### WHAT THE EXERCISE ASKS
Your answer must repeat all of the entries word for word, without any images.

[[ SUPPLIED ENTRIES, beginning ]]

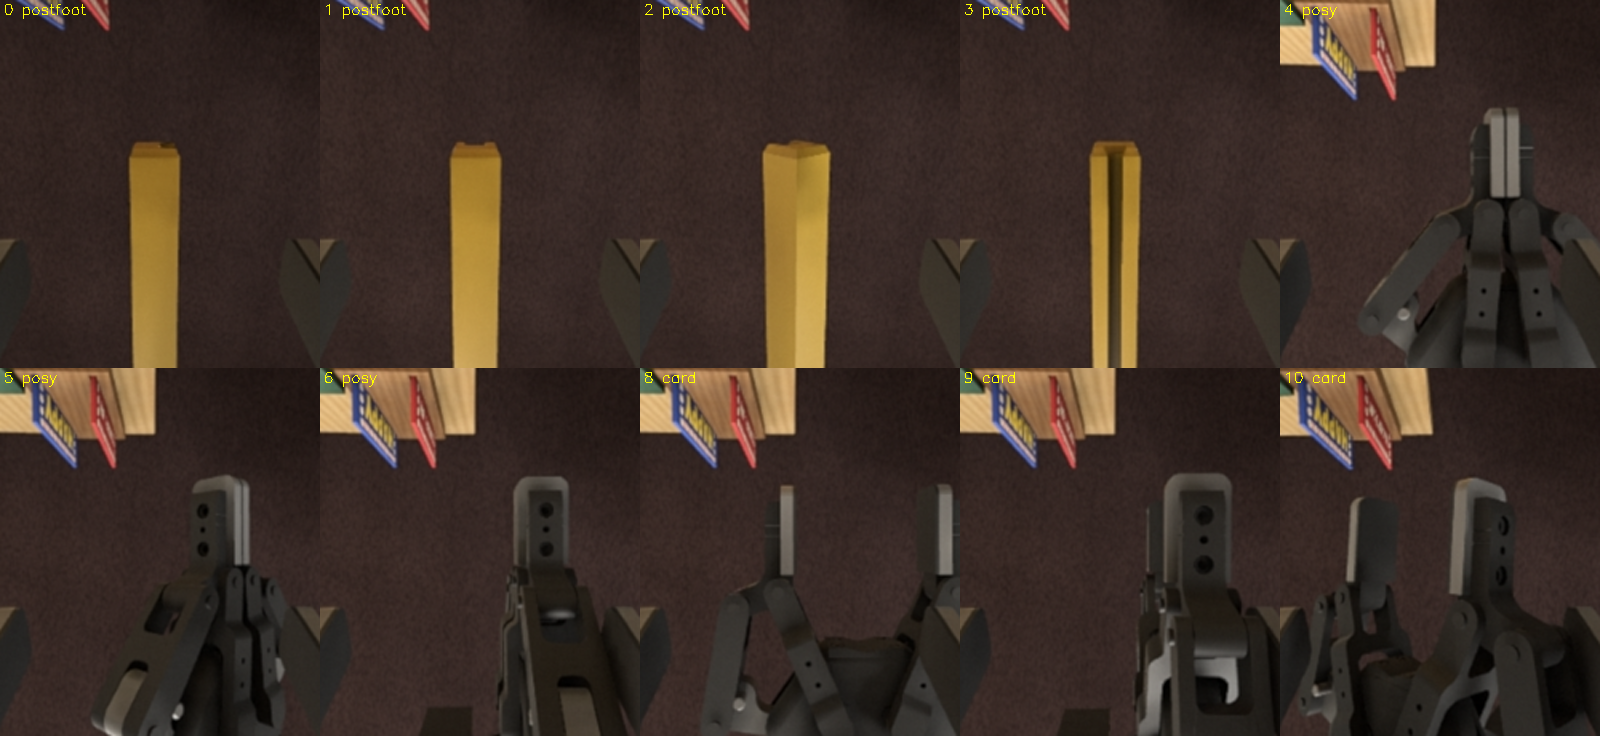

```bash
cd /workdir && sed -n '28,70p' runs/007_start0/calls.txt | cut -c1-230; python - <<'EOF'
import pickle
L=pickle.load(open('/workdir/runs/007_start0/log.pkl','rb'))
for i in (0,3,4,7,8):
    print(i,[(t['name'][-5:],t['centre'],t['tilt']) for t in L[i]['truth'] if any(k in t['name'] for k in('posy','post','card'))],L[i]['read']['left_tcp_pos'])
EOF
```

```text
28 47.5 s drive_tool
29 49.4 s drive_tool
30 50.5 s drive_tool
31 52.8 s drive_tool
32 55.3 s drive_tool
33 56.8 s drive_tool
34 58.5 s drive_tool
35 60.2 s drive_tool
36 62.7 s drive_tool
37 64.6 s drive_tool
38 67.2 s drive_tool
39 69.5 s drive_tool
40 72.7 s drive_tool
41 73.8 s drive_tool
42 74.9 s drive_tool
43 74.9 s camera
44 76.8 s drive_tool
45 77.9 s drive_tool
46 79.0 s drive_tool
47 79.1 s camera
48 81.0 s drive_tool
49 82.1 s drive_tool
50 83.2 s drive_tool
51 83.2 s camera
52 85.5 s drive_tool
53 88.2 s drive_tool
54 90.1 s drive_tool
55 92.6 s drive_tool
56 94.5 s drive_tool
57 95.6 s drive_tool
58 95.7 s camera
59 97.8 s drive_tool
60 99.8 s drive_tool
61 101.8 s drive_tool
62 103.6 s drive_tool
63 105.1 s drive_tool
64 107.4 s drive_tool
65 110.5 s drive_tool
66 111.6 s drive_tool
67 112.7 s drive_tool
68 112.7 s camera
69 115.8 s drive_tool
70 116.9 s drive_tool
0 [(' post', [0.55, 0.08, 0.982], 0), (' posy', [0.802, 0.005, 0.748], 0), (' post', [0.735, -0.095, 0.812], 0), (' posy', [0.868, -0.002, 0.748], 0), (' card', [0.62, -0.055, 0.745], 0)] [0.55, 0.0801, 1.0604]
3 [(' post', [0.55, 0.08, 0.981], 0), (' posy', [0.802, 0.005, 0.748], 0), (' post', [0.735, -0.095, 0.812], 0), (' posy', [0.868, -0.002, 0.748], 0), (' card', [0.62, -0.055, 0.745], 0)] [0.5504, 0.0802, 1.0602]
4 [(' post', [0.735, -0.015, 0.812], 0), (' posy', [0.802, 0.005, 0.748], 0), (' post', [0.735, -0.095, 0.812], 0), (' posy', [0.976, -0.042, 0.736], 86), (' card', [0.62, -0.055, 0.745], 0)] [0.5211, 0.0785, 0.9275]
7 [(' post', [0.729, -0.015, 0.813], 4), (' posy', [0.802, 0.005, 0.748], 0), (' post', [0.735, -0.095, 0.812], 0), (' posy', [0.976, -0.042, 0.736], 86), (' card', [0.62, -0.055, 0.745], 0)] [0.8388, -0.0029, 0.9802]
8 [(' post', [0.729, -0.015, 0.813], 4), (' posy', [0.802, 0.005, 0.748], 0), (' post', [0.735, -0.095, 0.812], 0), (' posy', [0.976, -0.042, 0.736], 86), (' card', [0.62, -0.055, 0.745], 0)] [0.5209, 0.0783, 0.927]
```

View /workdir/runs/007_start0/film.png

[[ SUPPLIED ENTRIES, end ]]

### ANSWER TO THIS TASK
```bash
cd /workdir && sed -n '28,70p' runs/007_start0/calls.txt | cut -c1-230; python - <<'EOF'
import pickle
L=pickle.load(open('/workdir/runs/007_start0/log.pkl','rb'))
for i in (0,3,4,7,8):
    print(i,[(t['name'][-5:],t['centre'],t['tilt']) for t in L[i]['truth'] if any(k in t['name'] for k in('posy','post','card'))],L[i]['read']['left_tcp_pos'])
EOF
```

```text
28 47.5 s drive_tool
29 49.4 s drive_tool
30 50.5 s drive_tool
31 52.8 s drive_tool
32 55.3 s drive_tool
33 56.8 s drive_tool
34 58.5 s drive_tool
35 60.2 s drive_tool
36 62.7 s drive_tool
37 64.6 s drive_tool
38 67.2 s drive_tool
39 69.5 s drive_tool
40 72.7 s drive_tool
41 73.8 s drive_tool
42 74.9 s drive_tool
43 74.9 s camera
44 76.8 s drive_tool
45 77.9 s drive_tool
46 79.0 s drive_tool
47 79.1 s camera
48 81.0 s drive_tool
49 82.1 s drive_tool
50 83.2 s drive_tool
51 83.2 s camera
52 85.5 s drive_tool
53 88.2 s drive_tool
54 90.1 s drive_tool
55 92.6 s drive_tool
56 94.5 s drive_tool
57 95.6 s drive_tool
58 95.7 s camera
59 97.8 s drive_tool
60 99.8 s drive_tool
61 101.8 s drive_tool
62 103.6 s drive_tool
63 105.1 s drive_tool
64 107.4 s drive_tool
65 110.5 s drive_tool
66 111.6 s drive_tool
67 112.7 s drive_tool
68 112.7 s camera
69 115.8 s drive_tool
70 116.9 s drive_tool
0 [(' post', [0.55, 0.08, 0.982], 0), (' posy', [0.802, 0.005, 0.748], 0), (' post', [0.735, -0.095, 0.812], 0), (' posy', [0.868, -0.002, 0.748], 0), (' card', [0.62, -0.055, 0.745], 0)] [0.55, 0.0801, 1.0604]
3 [(' post', [0.55, 0.08, 0.981], 0), (' posy', [0.802, 0.005, 0.748], 0), (' post', [0.735, -0.095, 0.812], 0), (' posy', [0.868, -0.002, 0.748], 0), (' card', [0.62, -0.055, 0.745], 0)] [0.5504, 0.0802, 1.0602]
4 [(' post', [0.735, -0.015, 0.812], 0), (' posy', [0.802, 0.005, 0.748], 0), (' post', [0.735, -0.095, 0.812], 0), (' posy', [0.976, -0.042, 0.736], 86), (' card', [0.62, -0.055, 0.745], 0)] [0.5211, 0.0785, 0.9275]
7 [(' post', [0.729, -0.015, 0.813], 4), (' posy', [0.802, 0.005, 0.748], 0), (' post', [0.735, -0.095, 0.812], 0), (' posy', [0.976, -0.042, 0.736], 86), (' card', [0.62, -0.055, 0.745], 0)] [0.8388, -0.0029, 0.9802]
8 [(' post', [0.729, -0.015, 0.813], 4), (' posy', [0.802, 0.005, 0.748], 0), (' post', [0.735, -0.095, 0.812], 0), (' posy', [0.976, -0.042, 0.736], 86), (' card', [0.62, -0.055, 0.745], 0)] [0.5209, 0.0783, 0.927]
```

View /workdir/runs/007_start0/film.png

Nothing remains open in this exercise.